1,1Revelação que Deus confiou a Jesus Cristo, para que mostre aos seus servos as coisas que devem acontecer em breve. Jesus as deu a conhecer, através do seu anjo, ao seu servo João. 2Este dá testemunho de que tudo quanto viu é palavra de Deus e testemunho de Jesus Cristo. 3Feliz aquele que lê e aqueles que escutam as palavras desta profecia e também praticam o que nela está escrito. Pois o momento está chegando. 4João às sete Igrejas que estão na região da Ásia: A vós, graça e paz, da parte daquele que é, que era e que vem; da parte dos sete espíritos que estão diante do trono de Deus. 2,1Ouvi o Senhor que me dizia: Escreve ao anjo da Igreja que está em Éfeso: Assim fala aquele que tem na mão direita as sete estrelas, aquele que está andando no meio dos sete candelabros de ouro: 2Conheço a tua conduta, o teu esforço e a tua perseverança.

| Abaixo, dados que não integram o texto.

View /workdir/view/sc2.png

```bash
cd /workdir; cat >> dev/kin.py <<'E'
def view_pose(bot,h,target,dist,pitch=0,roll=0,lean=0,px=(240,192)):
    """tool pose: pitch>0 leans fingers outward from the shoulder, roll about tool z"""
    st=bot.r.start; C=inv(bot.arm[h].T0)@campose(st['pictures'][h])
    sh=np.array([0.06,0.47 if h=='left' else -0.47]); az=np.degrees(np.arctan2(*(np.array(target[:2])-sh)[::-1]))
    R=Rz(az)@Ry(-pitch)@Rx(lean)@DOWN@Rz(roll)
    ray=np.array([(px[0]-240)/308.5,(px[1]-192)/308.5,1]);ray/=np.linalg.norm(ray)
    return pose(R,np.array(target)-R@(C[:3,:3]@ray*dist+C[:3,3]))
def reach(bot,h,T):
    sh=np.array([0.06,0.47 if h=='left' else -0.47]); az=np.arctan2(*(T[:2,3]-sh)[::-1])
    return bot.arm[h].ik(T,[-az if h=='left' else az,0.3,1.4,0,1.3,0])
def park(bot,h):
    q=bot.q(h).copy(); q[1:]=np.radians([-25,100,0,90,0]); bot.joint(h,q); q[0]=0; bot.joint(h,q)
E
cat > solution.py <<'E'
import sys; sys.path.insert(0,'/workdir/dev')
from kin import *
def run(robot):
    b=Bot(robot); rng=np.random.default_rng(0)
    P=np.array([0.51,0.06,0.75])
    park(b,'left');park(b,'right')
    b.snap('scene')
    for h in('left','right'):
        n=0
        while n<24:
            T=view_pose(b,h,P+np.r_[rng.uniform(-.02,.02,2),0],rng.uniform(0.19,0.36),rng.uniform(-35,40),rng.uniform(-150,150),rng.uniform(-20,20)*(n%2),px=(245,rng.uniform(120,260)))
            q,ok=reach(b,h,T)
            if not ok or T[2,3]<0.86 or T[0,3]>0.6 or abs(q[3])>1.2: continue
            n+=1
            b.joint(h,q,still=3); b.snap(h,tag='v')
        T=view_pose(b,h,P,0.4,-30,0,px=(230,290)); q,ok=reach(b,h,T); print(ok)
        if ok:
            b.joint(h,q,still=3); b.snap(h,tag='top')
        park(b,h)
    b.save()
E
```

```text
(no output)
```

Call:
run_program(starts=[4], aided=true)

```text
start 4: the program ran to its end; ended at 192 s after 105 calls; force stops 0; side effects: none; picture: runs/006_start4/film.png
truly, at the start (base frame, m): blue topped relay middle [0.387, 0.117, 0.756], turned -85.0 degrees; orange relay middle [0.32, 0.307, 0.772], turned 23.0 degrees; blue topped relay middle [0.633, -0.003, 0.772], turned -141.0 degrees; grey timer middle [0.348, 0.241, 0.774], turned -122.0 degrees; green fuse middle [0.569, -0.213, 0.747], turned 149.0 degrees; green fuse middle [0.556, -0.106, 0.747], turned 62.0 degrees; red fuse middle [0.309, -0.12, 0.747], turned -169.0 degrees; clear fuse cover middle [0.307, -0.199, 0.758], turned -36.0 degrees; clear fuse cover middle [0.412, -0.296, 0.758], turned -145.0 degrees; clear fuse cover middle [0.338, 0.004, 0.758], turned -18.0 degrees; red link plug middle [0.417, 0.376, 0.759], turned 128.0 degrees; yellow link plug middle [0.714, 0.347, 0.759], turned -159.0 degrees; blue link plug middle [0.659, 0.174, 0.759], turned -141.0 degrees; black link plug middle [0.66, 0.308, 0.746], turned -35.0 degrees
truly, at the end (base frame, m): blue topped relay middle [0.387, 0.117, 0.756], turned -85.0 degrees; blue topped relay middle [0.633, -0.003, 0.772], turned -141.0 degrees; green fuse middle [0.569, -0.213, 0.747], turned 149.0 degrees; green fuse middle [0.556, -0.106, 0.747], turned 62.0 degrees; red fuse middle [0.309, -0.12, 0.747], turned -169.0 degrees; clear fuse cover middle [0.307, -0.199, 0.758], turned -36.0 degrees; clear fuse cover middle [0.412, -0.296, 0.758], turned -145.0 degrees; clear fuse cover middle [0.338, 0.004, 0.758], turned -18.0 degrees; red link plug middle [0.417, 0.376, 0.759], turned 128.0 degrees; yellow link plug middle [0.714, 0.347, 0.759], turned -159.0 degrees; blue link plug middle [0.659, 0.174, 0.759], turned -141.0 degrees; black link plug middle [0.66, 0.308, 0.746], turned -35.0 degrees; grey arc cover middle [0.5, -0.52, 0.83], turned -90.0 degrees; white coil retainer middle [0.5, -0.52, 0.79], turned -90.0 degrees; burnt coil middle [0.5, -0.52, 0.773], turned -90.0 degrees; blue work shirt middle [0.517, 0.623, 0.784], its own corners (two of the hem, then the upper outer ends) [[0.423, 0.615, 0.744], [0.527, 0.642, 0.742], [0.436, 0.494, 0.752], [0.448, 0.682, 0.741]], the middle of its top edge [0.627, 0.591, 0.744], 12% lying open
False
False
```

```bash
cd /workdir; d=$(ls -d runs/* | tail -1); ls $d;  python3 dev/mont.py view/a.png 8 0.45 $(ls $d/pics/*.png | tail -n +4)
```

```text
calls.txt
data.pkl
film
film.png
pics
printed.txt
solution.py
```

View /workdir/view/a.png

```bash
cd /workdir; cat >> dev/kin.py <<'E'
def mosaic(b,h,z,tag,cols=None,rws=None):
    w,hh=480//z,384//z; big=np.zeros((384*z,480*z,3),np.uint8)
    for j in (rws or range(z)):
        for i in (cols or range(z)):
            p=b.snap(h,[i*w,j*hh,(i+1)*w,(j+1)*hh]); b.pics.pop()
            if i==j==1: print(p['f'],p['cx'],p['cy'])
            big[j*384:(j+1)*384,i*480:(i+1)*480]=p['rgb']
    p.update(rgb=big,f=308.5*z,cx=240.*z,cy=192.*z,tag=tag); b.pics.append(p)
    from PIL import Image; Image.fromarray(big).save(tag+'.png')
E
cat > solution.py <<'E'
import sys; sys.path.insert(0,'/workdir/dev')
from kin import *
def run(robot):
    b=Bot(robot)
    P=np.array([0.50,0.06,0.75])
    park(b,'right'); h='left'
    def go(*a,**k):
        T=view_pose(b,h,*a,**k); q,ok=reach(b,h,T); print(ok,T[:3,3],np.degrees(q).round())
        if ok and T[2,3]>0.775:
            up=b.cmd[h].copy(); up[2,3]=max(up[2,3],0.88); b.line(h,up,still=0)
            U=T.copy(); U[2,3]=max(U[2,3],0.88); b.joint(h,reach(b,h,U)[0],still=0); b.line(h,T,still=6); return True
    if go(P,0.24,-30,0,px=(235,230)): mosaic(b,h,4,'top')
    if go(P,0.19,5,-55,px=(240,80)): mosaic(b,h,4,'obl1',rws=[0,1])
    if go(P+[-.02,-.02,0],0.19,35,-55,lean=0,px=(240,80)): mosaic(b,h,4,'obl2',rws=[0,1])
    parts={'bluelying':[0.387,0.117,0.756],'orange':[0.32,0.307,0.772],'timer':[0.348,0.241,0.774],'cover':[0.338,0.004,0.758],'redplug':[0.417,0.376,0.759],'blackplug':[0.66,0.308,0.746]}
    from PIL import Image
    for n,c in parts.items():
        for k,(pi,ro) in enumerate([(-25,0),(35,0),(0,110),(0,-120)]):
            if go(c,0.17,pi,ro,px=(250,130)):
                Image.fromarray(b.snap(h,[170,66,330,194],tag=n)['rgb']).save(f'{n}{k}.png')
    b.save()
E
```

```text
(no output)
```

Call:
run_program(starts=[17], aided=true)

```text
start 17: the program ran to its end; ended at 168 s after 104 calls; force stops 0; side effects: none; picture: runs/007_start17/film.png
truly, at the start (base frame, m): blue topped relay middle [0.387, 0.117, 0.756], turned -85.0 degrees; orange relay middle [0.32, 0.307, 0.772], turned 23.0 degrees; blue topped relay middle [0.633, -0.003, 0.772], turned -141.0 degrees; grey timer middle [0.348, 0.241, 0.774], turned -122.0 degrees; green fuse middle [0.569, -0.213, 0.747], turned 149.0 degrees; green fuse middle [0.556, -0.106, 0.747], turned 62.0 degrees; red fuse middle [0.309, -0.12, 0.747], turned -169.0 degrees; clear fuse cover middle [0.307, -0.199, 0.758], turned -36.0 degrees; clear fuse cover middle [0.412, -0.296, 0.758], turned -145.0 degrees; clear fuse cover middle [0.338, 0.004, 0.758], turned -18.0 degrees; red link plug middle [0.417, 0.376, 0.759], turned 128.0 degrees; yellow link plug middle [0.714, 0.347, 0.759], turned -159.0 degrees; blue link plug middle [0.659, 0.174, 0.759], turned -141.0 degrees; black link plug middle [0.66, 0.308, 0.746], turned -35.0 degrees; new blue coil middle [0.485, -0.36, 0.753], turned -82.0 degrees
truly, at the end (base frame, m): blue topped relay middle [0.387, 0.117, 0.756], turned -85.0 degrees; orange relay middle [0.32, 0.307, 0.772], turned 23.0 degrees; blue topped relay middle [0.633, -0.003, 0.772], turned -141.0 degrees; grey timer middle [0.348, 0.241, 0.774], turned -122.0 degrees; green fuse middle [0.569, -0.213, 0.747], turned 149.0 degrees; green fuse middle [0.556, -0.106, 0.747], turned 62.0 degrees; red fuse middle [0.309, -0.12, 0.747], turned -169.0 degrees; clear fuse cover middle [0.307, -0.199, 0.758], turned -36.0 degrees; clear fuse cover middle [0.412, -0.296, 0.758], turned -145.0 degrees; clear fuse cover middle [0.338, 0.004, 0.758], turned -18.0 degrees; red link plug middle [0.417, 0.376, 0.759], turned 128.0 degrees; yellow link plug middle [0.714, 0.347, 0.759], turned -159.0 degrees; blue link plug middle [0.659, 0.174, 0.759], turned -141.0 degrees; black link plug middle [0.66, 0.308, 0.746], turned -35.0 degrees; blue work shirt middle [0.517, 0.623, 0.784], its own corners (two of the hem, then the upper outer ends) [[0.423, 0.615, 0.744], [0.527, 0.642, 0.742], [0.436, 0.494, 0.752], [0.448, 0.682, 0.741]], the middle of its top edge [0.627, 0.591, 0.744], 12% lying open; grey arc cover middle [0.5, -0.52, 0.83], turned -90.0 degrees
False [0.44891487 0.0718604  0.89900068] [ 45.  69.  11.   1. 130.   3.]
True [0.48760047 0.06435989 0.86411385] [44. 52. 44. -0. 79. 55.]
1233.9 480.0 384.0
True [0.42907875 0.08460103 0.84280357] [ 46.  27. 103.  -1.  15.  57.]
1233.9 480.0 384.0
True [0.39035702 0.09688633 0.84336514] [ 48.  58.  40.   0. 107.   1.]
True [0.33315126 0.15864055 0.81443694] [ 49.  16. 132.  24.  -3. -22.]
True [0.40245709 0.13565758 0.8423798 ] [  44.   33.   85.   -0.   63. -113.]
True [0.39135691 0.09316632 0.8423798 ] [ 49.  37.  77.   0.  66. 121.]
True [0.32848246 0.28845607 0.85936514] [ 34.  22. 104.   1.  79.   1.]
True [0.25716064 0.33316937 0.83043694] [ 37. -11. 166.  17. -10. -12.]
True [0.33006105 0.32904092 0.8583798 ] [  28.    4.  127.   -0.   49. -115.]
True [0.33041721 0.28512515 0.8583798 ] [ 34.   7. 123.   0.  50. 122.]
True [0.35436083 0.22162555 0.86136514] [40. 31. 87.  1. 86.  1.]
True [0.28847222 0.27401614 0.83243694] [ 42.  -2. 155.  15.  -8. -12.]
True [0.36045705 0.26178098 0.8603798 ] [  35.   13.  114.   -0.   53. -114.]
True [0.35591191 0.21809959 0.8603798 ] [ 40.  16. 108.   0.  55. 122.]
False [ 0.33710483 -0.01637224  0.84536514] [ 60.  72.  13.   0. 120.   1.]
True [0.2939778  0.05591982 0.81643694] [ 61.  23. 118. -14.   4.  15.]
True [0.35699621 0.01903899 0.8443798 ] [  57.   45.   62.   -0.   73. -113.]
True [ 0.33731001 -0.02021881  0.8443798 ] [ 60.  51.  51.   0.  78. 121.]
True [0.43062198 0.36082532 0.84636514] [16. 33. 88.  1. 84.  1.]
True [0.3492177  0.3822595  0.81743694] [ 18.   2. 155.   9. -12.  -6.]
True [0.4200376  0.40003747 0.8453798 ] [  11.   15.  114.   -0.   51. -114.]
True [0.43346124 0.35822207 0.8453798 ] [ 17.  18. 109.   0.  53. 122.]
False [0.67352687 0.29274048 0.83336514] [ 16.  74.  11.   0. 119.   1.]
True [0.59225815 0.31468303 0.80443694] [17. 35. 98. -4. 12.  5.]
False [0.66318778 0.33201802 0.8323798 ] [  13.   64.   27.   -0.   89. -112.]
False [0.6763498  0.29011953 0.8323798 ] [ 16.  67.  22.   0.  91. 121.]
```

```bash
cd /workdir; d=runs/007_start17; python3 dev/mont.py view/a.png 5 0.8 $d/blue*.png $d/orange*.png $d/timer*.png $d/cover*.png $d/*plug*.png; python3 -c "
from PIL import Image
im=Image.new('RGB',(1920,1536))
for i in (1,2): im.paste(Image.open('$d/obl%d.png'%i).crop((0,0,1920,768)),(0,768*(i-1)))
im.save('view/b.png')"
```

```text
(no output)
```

Sei que não suportas os maus. Puseste à prova alguns que se diziam apóstolos e descobriste que não eram apóstolos, mas mentirosos. 3És perseverante. Sofreste por causa do meu nome e não desanimaste. 4Todavia, há uma coisa que eu reprovo: abandonaste o teu primeiro amor. 5aLembra-te de onde caíste! Converte-te e volta à tua prática inicial. Se, pelo contrário, não te converteres, virei depressa e arrancarei o teu candelabro do seu lugar.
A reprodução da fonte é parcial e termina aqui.